Еле слышный кошачий писк донесся из глубины коридора.
— Джонси, кис-кис-кис, иди сюда, прохвост, я тебе дам что-то вкусненькое!
Бретт с трудом поднялся и шатаясь пошел к выходу. Коридор был пуст. Он прошел в следующий зал. С потолка из системы пожаротушения мелким дождем срывалась вода.
— Гребаные испытатели! — Бретт поморщился, подставляя лицо под струи холодной воды. — Не умеете — не беритесь. Все умников из себя строят. Подождать не могут, лезут. Потом чини… Никуда этот ваш монстр не денется, а чувствительность у системы будет хреновая!
Вода глухо барабанила по шапке. Он снял ее. Холодные капли ощущались израненной кожей как удары палкой. Но вот наконец волосы намокли, и этот холодный компресс чуть облегчил боль. Перед глазами вдруг снова возник образ появившегося неизвестно откуда собеседника, и в ушах в такт ударам капель застучали его последние слова:
— У-да-чи те-бе!
Бретт резко обернулся. Вот он! Рыжий кот сидел между сочленениями труб.
— Ах вот ты где! На это раз тебе не уйти! Иди, иди ко мне! Тебя все ждут!
Бретт встал на колени и протянул руки. Кот сделал несколько маленьких шажков ему навстречу и замер. Уши прижались к голове, шерсть на загривке и спине встала дыбом, тело выгнулось в мост, пасть оскалилась, обнажая клыки, и кот угрожающе зашипел.

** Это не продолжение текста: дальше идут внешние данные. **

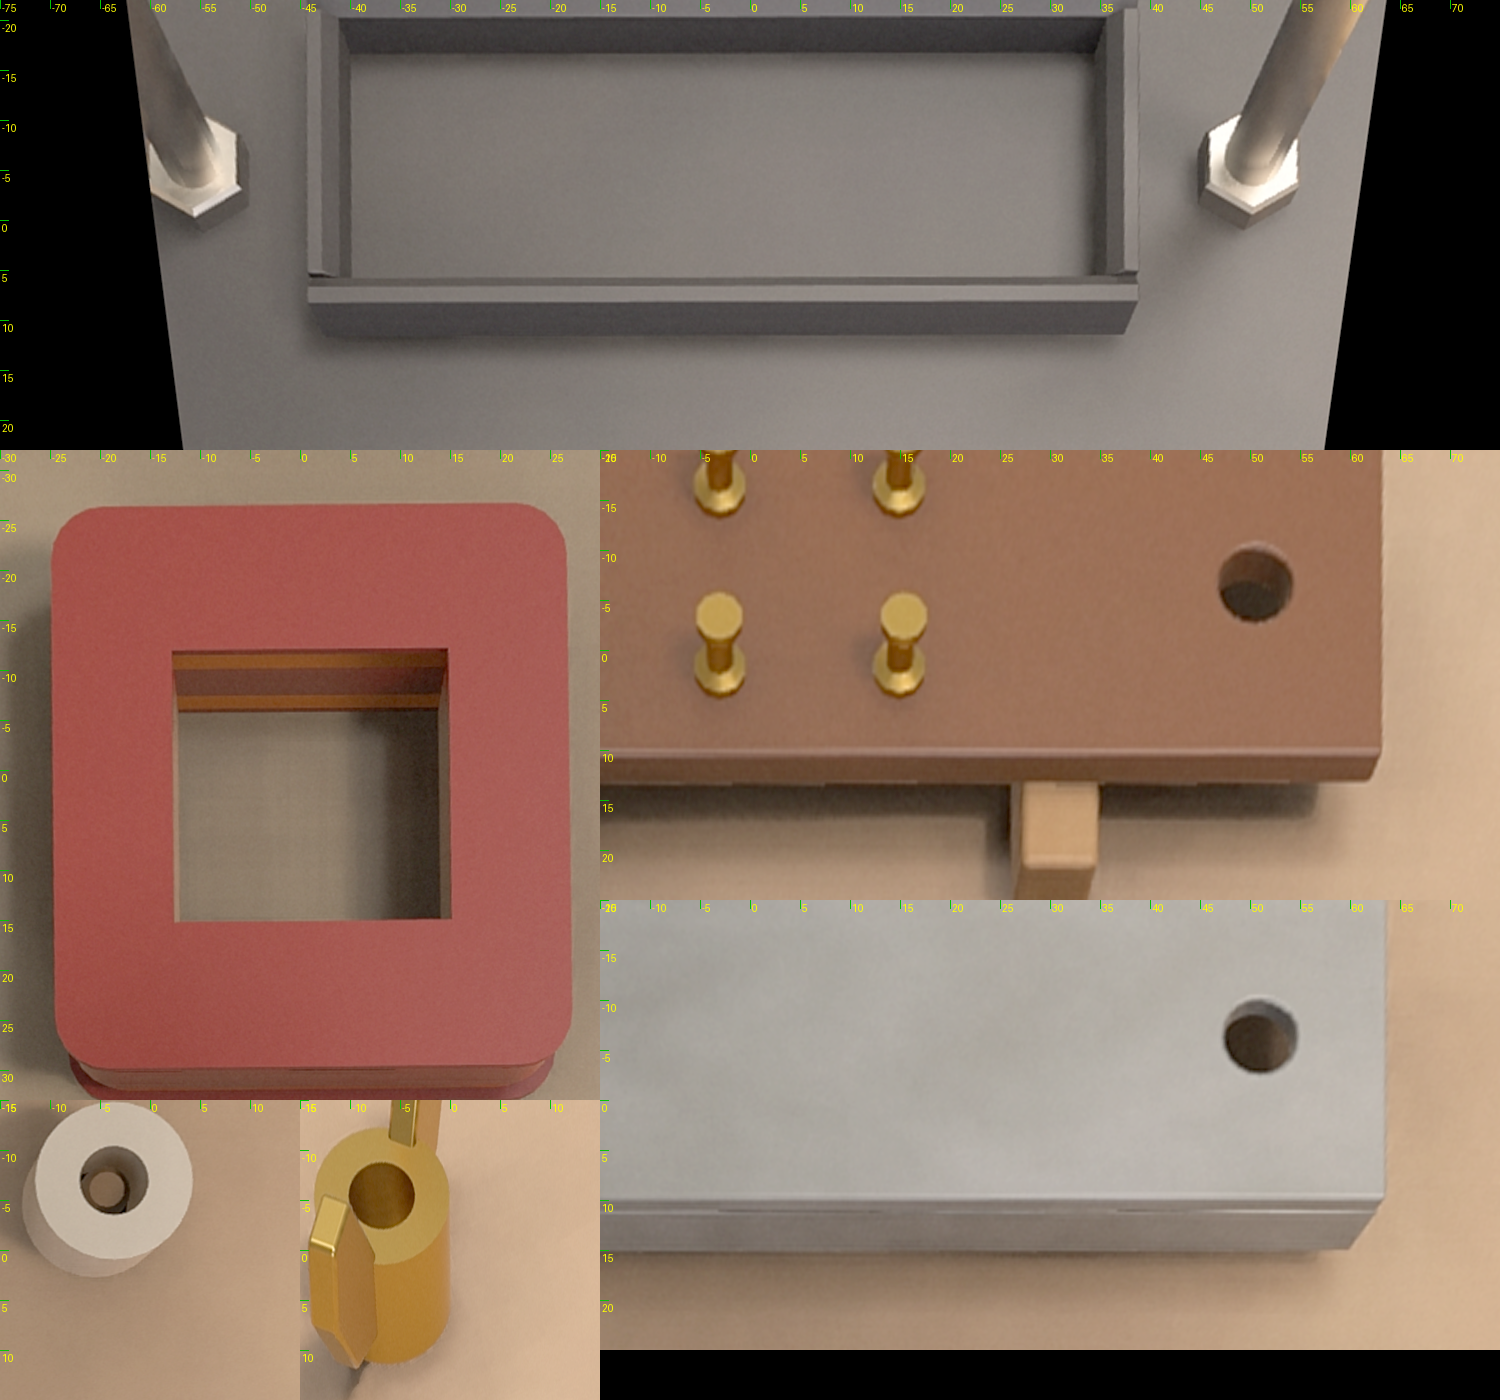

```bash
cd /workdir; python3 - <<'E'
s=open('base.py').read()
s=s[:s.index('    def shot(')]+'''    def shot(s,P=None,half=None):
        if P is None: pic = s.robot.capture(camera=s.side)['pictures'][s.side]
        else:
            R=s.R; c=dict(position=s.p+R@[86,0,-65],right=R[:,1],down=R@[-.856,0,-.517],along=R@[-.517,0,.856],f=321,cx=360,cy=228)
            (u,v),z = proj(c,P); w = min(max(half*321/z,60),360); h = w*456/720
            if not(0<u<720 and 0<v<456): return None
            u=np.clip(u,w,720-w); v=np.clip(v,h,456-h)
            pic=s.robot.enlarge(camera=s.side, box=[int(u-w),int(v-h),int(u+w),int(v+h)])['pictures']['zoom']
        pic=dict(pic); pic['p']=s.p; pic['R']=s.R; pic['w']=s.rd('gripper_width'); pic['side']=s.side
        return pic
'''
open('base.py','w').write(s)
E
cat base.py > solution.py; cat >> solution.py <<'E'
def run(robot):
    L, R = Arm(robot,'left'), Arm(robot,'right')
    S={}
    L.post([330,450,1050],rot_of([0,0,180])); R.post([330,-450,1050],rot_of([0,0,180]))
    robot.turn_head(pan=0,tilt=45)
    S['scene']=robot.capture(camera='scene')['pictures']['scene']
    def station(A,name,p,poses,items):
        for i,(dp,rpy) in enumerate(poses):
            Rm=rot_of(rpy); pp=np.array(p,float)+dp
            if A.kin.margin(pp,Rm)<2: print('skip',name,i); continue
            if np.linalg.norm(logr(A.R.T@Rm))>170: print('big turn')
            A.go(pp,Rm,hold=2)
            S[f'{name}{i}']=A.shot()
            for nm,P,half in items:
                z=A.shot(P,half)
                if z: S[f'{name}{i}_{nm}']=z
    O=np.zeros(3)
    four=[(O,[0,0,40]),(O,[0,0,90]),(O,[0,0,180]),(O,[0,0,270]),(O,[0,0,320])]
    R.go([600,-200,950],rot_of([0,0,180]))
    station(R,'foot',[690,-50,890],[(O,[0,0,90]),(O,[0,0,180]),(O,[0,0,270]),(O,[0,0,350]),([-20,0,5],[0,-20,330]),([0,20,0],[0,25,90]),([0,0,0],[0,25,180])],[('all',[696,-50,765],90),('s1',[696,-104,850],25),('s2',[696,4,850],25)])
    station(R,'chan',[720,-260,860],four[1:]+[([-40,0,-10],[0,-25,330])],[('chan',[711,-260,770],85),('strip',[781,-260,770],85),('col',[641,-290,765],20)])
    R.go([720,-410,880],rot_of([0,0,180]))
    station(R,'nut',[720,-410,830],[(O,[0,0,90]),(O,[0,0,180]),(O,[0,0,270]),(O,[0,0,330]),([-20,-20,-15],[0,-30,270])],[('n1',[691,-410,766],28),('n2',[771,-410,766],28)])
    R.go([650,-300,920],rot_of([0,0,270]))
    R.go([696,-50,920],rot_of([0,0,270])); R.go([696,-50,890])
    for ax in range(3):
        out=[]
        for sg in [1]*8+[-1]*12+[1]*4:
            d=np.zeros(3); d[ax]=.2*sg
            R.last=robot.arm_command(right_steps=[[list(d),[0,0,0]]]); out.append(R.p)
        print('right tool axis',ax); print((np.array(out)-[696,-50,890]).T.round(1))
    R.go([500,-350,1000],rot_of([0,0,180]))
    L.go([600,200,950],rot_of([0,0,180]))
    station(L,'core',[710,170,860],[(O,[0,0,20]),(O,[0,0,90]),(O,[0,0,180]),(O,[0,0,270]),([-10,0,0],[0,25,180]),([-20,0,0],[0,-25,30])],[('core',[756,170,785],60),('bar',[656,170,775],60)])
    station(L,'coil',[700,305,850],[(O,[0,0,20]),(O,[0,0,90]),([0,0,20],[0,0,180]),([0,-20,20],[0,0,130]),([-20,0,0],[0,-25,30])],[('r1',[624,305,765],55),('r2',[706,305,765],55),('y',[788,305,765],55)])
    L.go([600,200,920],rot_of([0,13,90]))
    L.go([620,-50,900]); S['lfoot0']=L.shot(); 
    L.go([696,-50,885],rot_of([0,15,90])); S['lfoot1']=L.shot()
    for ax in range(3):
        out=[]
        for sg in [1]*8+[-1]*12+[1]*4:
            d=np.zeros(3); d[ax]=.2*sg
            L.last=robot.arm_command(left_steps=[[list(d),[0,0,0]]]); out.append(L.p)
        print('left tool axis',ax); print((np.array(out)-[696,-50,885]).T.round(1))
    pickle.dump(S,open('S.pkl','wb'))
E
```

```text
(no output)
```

— Что с тобой, Джонси? Успокойся!
Он попытался ухватить кота за шиворот, но тот забился в угол между переборкой и трубой.
Поведение всегда дружелюбного кота насторожило Бретта, но причины он сразу определить не мог. Что-то странное было во взгляде Джонси. Он смотрел не на человека, а куда-то за его спину; там его что-то пугало и заставило принять оборонительную стойку. Странное чувство охватило Бретта. Он медленно, как во сне, поднялся с колен и лишь сейчас ощутил чье-то присутствие за спиной. Он развернулся и окаменел. В полумраке зала стояло что-то огромное и тянуло к нему свои тощие руки. Тяжелый горький ком застрял в горле, не давая возможности произнести ни звука. Огромная белоснежная с голубым отливом голова в гладком роговом шлеме, начинающемся ото лба и уходящем далеко назад, склонилась над ним. Потоки склизкой вонючей жидкости вывалились изо рта и забрызгали Бретту комбинезон. Он отшатнулся. Руки сжали оружие. Ощущение холодной ребристой рукоятки электрожектора немного успокоило его. Палец лег на спуск. Целый фонтан голубых молний вырвался из ствола и охватил лоснящегося разноцветными искрами монстра. В ушах стоял монотонный треск выстрелов, палец занемел на спусковом крючке… Картинка застыла. Время шло; ничего на происходило. Бретт опустил взгляд. Пустые пальцы судорожно дергались. Оружия в них не было.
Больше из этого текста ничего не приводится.